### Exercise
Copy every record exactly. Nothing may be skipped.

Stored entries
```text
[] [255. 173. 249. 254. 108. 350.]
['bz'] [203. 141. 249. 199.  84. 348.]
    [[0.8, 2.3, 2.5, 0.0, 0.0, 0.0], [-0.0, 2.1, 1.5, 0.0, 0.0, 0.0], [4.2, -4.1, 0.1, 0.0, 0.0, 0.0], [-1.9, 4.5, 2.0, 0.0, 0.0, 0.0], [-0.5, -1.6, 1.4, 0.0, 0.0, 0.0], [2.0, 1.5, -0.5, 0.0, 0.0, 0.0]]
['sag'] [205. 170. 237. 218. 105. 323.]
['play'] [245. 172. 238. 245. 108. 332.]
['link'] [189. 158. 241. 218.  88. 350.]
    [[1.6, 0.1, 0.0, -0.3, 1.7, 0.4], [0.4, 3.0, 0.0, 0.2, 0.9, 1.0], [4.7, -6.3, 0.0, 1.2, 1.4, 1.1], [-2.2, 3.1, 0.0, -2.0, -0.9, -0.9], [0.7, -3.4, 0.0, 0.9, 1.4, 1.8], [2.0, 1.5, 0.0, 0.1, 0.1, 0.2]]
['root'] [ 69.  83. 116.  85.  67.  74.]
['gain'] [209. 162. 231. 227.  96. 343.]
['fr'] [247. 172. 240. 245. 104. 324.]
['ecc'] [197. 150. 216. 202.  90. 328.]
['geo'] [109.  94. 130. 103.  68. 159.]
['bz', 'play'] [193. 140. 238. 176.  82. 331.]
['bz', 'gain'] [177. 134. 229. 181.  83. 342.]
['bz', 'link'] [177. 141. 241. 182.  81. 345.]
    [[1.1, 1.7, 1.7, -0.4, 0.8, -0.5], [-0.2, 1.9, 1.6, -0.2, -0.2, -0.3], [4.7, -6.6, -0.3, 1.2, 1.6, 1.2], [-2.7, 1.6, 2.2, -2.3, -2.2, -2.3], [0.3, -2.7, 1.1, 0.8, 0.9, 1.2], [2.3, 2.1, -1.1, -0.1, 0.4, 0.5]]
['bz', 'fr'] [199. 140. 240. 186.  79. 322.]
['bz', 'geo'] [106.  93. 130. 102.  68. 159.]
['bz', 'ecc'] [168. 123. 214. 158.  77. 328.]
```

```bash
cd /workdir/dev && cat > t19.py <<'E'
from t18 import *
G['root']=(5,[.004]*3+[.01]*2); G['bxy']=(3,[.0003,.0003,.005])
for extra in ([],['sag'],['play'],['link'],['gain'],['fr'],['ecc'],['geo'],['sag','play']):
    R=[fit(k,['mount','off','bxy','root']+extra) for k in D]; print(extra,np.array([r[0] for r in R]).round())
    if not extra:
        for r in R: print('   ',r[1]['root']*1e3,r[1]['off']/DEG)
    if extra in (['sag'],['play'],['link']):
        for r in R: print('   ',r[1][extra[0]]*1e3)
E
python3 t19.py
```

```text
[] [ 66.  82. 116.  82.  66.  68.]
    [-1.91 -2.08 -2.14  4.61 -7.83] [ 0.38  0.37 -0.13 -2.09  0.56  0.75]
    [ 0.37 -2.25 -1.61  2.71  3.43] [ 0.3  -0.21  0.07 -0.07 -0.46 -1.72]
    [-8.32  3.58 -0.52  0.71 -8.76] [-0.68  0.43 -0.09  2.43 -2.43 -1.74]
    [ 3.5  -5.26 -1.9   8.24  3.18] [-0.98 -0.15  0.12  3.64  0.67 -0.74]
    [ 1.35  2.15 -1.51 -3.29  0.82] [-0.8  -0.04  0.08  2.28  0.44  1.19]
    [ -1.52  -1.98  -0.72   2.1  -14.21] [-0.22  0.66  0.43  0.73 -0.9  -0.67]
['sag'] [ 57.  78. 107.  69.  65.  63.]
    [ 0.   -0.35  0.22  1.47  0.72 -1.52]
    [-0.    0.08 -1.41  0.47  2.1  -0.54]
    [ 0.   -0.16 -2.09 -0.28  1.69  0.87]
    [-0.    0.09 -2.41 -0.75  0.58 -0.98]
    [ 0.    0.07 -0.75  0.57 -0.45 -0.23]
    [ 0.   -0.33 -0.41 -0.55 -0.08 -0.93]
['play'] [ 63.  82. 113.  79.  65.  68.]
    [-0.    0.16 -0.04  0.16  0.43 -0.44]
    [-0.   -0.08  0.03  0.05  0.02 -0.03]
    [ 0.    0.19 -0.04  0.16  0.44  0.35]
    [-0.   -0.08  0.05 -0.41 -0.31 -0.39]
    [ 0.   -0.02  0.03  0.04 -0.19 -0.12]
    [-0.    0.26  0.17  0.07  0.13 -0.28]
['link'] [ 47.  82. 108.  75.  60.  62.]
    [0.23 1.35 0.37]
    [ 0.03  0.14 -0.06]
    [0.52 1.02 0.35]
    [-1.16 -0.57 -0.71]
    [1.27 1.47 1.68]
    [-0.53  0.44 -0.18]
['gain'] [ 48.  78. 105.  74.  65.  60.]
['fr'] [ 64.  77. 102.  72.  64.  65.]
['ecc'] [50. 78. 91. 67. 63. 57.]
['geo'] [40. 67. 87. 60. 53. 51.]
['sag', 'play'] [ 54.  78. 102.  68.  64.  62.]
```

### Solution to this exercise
```text
[] [255. 173. 249. 254. 108. 350.]
['bz'] [203. 141. 249. 199.  84. 348.]
    [[0.8, 2.3, 2.5, 0.0, 0.0, 0.0], [-0.0, 2.1, 1.5, 0.0, 0.0, 0.0], [4.2, -4.1, 0.1, 0.0, 0.0, 0.0], [-1.9, 4.5, 2.0, 0.0, 0.0, 0.0], [-0.5, -1.6, 1.4, 0.0, 0.0, 0.0], [2.0, 1.5, -0.5, 0.0, 0.0, 0.0]]
['sag'] [205. 170. 237. 218. 105. 323.]
['play'] [245. 172. 238. 245. 108. 332.]
['link'] [189. 158. 241. 218.  88. 350.]
    [[1.6, 0.1, 0.0, -0.3, 1.7, 0.4], [0.4, 3.0, 0.0, 0.2, 0.9, 1.0], [4.7, -6.3, 0.0, 1.2, 1.4, 1.1], [-2.2, 3.1, 0.0, -2.0, -0.9, -0.9], [0.7, -3.4, 0.0, 0.9, 1.4, 1.8], [2.0, 1.5, 0.0, 0.1, 0.1, 0.2]]
['root'] [ 69.  83. 116.  85.  67.  74.]
['gain'] [209. 162. 231. 227.  96. 343.]
['fr'] [247. 172. 240. 245. 104. 324.]
['ecc'] [197. 150. 216. 202.  90. 328.]
['geo'] [109.  94. 130. 103.  68. 159.]
['bz', 'play'] [193. 140. 238. 176.  82. 331.]
['bz', 'gain'] [177. 134. 229. 181.  83. 342.]
['bz', 'link'] [177. 141. 241. 182.  81. 345.]
    [[1.1, 1.7, 1.7, -0.4, 0.8, -0.5], [-0.2, 1.9, 1.6, -0.2, -0.2, -0.3], [4.7, -6.6, -0.3, 1.2, 1.6, 1.2], [-2.7, 1.6, 2.2, -2.3, -2.2, -2.3], [0.3, -2.7, 1.1, 0.8, 0.9, 1.2], [2.3, 2.1, -1.1, -0.1, 0.4, 0.5]]
['bz', 'fr'] [199. 140. 240. 186.  79. 322.]
['bz', 'geo'] [106.  93. 130. 102.  68. 159.]
['bz', 'ecc'] [168. 123. 214. 158.  77. 328.]
```

```bash
cd /workdir/dev && cat > t19.py <<'E'
from t18 import *
G['root']=(5,[.004]*3+[.01]*2); G['bxy']=(3,[.0003,.0003,.005])
for extra in ([],['sag'],['play'],['link'],['gain'],['fr'],['ecc'],['geo'],['sag','play']):
    R=[fit(k,['mount','off','bxy','root']+extra) for k in D]; print(extra,np.array([r[0] for r in R]).round())
    if not extra:
        for r in R: print('   ',r[1]['root']*1e3,r[1]['off']/DEG)
    if extra in (['sag'],['play'],['link']):
        for r in R: print('   ',r[1][extra[0]]*1e3)
E
python3 t19.py
```

```text
[] [ 66.  82. 116.  82.  66.  68.]
    [-1.91 -2.08 -2.14  4.61 -7.83] [ 0.38  0.37 -0.13 -2.09  0.56  0.75]
    [ 0.37 -2.25 -1.61  2.71  3.43] [ 0.3  -0.21  0.07 -0.07 -0.46 -1.72]
    [-8.32  3.58 -0.52  0.71 -8.76] [-0.68  0.43 -0.09  2.43 -2.43 -1.74]
    [ 3.5  -5.26 -1.9   8.24  3.18] [-0.98 -0.15  0.12  3.64  0.67 -0.74]
    [ 1.35  2.15 -1.51 -3.29  0.82] [-0.8  -0.04  0.08  2.28  0.44  1.19]
    [ -1.52  -1.98  -0.72   2.1  -14.21] [-0.22  0.66  0.43  0.73 -0.9  -0.67]
['sag'] [ 57.  78. 107.  69.  65.  63.]
    [ 0.   -0.35  0.22  1.47  0.72 -1.52]
    [-0.    0.08 -1.41  0.47  2.1  -0.54]
    [ 0.   -0.16 -2.09 -0.28  1.69  0.87]
    [-0.    0.09 -2.41 -0.75  0.58 -0.98]
    [ 0.    0.07 -0.75  0.57 -0.45 -0.23]
    [ 0.   -0.33 -0.41 -0.55 -0.08 -0.93]
['play'] [ 63.  82. 113.  79.  65.  68.]
    [-0.    0.16 -0.04  0.16  0.43 -0.44]
    [-0.   -0.08  0.03  0.05  0.02 -0.03]
    [ 0.    0.19 -0.04  0.16  0.44  0.35]
    [-0.   -0.08  0.05 -0.41 -0.31 -0.39]
    [ 0.   -0.02  0.03  0.04 -0.19 -0.12]
    [-0.    0.26  0.17  0.07  0.13 -0.28]
['link'] [ 47.  82. 108.  75.  60.  62.]
    [0.23 1.35 0.37]
    [ 0.03  0.14 -0.06]
    [0.52 1.02 0.35]
    [-1.16 -0.57 -0.71]
    [1.27 1.47 1.68]
    [-0.53  0.44 -0.18]
['gain'] [ 48.  78. 105.  74.  65.  60.]
['fr'] [ 64.  77. 102.  72.  64.  65.]
['ecc'] [50. 78. 91. 67. 63. 57.]
['geo'] [40. 67. 87. 60. 53. 51.]
['sag', 'play'] [ 54.  78. 102.  68.  64.  62.]
```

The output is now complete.